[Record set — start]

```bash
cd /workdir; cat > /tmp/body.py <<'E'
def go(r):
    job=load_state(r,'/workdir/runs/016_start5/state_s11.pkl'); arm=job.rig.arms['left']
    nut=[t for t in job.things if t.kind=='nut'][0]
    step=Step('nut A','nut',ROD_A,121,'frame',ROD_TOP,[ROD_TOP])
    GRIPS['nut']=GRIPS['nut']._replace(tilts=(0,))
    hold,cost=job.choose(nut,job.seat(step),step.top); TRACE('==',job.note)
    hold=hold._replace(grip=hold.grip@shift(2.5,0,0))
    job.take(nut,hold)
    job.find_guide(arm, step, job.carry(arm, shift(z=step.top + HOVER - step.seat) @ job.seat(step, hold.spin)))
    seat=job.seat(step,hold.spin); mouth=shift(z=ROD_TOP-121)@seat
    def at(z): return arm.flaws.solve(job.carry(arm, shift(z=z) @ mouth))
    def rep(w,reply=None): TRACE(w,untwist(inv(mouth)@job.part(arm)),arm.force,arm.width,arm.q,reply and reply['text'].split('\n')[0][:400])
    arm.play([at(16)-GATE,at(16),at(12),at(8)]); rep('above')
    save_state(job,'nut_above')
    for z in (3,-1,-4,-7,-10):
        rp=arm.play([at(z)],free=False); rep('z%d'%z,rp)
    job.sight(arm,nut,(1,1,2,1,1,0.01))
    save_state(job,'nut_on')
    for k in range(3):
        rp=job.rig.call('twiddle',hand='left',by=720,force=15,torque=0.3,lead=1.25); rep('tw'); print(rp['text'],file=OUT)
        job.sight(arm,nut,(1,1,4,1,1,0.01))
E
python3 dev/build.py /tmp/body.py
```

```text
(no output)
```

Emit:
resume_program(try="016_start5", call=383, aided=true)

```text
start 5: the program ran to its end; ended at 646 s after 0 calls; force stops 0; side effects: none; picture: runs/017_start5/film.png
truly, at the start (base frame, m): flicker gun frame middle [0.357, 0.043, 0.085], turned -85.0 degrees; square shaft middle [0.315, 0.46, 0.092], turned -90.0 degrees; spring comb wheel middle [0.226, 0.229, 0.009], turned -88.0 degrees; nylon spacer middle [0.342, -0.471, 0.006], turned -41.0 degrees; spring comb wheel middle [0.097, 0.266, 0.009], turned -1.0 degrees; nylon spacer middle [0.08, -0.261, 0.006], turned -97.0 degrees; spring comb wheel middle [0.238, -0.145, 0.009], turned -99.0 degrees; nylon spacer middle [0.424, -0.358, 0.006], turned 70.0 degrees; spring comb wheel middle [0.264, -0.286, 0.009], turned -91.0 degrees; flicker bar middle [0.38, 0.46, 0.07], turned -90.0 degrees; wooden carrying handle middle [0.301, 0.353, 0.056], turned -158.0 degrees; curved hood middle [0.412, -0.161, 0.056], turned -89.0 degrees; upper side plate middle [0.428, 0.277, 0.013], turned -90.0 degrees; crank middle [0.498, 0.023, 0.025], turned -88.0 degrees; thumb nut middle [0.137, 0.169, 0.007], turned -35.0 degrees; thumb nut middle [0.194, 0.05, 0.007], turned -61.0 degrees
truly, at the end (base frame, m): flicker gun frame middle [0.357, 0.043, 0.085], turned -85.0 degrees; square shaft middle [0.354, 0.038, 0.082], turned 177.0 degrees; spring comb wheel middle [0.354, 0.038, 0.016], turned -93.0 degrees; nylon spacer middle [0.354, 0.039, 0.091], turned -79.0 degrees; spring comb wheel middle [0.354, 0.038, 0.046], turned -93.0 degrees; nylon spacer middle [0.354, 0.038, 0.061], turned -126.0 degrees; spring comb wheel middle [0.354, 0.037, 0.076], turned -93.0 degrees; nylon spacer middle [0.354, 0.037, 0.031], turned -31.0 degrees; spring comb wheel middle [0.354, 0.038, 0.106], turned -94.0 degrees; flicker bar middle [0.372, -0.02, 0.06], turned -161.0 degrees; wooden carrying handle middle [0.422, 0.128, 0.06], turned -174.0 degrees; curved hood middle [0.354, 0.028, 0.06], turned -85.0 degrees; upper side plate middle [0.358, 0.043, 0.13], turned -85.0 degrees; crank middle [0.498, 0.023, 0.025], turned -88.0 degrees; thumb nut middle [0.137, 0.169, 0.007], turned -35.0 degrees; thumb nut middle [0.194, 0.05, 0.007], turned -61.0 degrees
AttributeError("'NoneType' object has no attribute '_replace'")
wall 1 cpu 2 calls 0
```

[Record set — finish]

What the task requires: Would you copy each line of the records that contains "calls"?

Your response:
start 5: the program ran to its end; ended at 646 s after 0 calls; force stops 0; side effects: none; picture: runs/017_start5/film.png
wall 1 cpu 2 calls 0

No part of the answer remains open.